由于這一鎖單的恒久天枰,糧票實際是被實物糧食與漢元,雙重背書了。這同樣會造成市場中流通的糧票,背離票面價格。會升水,會漲,會超過票面價格。
且中聯儲儲備的是儲糧,是粗糧。而隨著精粉精面的消費人群加大,消耗量提升,通過收取糧票,回籠核銷糧票,賺取利潤的同時。還能逐步淡化糧票的儲備提取券特征。
拿糧票買燒餅下館子的人,是不會真拿四兩糧票去中聯儲的糧庫,提四兩未加工的帶殼糧出來的。只會與漢元一樣,把糧票當做流通貨幣,或者說消費憑證使用。

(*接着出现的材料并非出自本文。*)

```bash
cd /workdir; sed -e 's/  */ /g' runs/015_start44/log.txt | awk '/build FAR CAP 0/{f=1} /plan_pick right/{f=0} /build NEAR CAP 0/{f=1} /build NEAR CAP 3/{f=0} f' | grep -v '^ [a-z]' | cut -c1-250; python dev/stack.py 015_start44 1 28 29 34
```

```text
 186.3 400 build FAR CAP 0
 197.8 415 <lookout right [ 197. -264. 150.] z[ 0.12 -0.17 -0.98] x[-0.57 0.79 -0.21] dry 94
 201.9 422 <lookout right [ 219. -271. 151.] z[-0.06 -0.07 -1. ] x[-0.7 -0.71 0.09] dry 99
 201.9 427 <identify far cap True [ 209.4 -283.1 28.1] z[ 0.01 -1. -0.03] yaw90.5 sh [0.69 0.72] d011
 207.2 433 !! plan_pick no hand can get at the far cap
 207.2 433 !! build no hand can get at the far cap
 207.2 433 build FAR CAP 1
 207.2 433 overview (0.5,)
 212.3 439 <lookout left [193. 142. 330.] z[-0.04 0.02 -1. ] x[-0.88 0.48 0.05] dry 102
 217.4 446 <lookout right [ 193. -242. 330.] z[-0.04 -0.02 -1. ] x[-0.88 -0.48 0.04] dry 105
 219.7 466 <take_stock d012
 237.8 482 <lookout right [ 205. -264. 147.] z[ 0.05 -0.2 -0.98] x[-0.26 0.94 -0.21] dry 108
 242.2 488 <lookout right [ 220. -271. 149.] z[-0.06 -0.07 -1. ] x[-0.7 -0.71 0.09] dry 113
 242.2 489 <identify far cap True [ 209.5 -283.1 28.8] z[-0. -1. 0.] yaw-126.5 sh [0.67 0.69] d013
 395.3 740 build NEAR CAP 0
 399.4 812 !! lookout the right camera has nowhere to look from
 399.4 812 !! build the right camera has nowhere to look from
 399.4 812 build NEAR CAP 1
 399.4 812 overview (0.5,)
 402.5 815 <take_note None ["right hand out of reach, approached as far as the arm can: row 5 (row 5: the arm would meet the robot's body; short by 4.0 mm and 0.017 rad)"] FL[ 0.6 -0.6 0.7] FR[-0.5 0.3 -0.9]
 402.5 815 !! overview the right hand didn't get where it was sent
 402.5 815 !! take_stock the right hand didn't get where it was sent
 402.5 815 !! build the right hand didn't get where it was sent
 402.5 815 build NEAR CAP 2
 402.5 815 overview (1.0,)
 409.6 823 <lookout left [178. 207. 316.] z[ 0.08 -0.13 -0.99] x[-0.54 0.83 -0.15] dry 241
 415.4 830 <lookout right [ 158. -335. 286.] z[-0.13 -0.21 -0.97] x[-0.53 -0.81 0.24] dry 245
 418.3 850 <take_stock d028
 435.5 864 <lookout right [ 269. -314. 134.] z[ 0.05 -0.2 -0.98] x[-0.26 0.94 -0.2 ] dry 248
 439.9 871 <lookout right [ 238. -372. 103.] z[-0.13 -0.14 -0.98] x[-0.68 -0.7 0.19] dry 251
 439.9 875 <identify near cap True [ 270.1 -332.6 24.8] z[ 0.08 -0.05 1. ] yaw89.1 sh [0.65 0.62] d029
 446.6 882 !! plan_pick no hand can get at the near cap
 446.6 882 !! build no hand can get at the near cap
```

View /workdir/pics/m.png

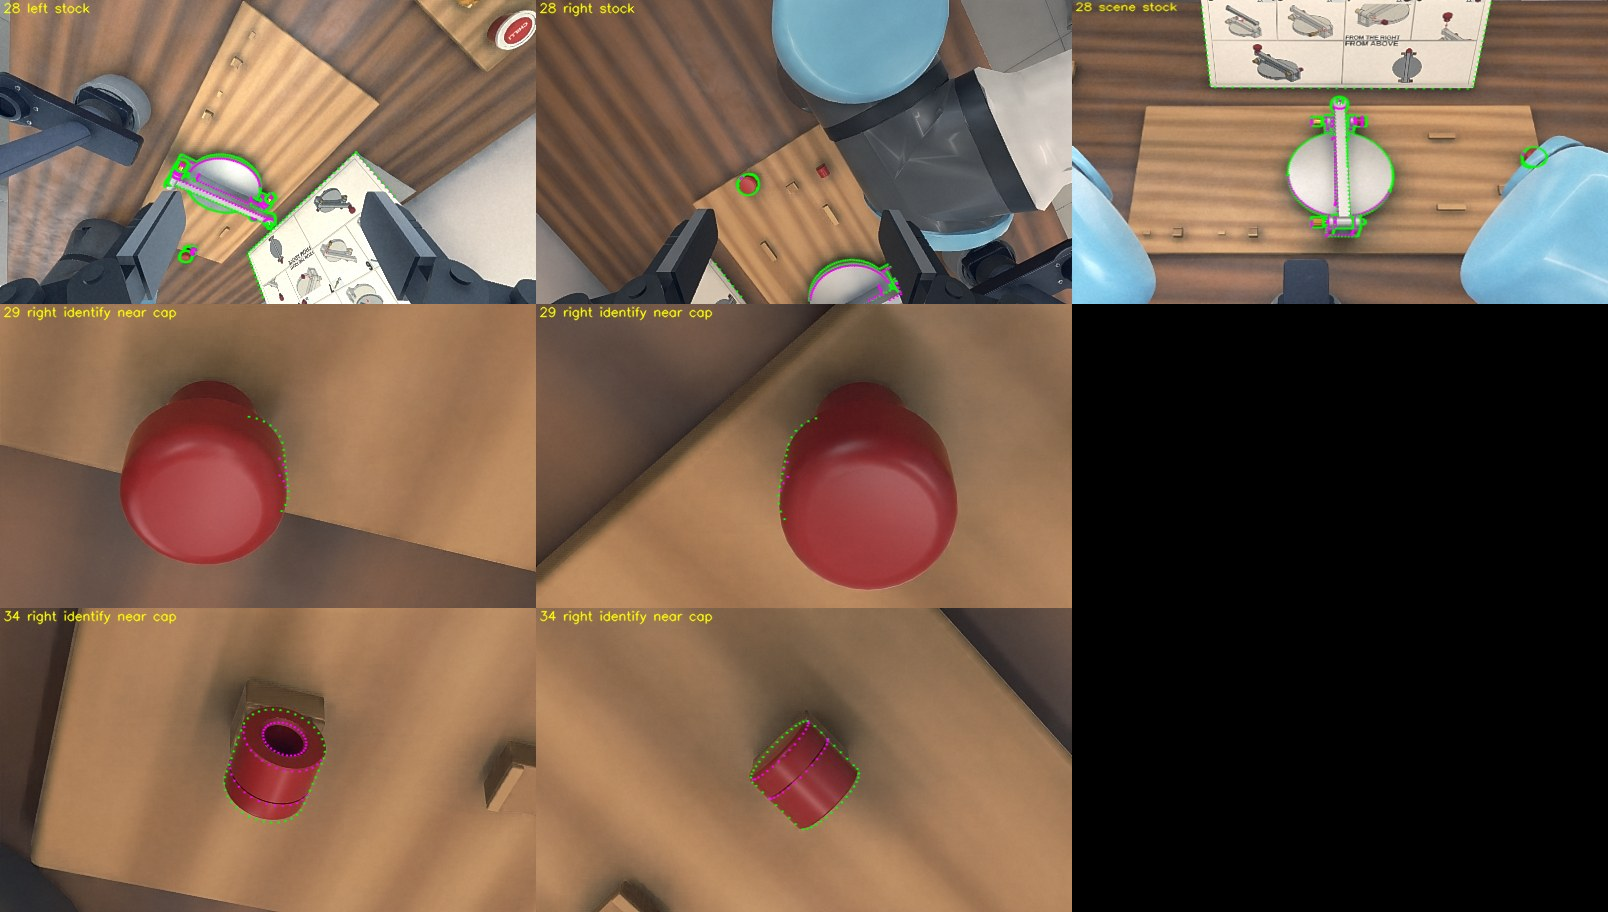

但是,我們不增發糧票,不賺這個錢,就是讓糧票稀缺,就是要讓它漲去,就是要通過糧票的持續稀缺,持續增加中聯儲與漢元的信用。
同樣,我們發行漢元,也不是為了那點與糧票的對沖收入,不是為了省那幾個銅鎳的。我們是貨幣不夠用,要的是貨幣供應,要讓市場有充足的貨幣流通。
儲備一萬石糧票,就發行30萬元,不是我們的目的。這一步只是為了孵化漢元。
第二步,就是如何在一萬石糧票儲備不變的情況下,發行300萬元出來,并且讓漢元的購買力不變。
第一步抵押的是糧票,錨的是糧食,第二步需要第二個錨,抵押的是國稅局。”
“啊?”
錢景等人正聚精會神的聽著,突然從抵押糧食變成了抵押國稅局,皆是一恍惚。
“燕歌值多少錢?誰買的起?可我又想讓人人買的起,那怎么辦?那我就只有把燕歌切碎。”
李軒淡然道,“我就是想把燕歌抵押給錢東家,錢多多錢再多,他也付不出來一個燕歌。可把燕歌抵押給所有的燕歌人,把燕歌抵押給北盟的所有人,大漢的所有人,天下的所有人。燕歌作價一億元,不過是一百萬人一人一百元而已。
燕歌的田地,房宅,作坊,禽畜養殖,農林牧漁,紡織煤鐵,值多少錢?怎么計價?把這些也用一個籃子裝一下,發行另外一張糧票‘稅’票。
如何把稅貨幣化?變成五銖一樣的錢?與你們收購糧票一樣,把稅這張一籃子物產作價一億元的稅票,也收購了。把稅變成一億的欠條,然后把它切碎,發一億漢元出去。”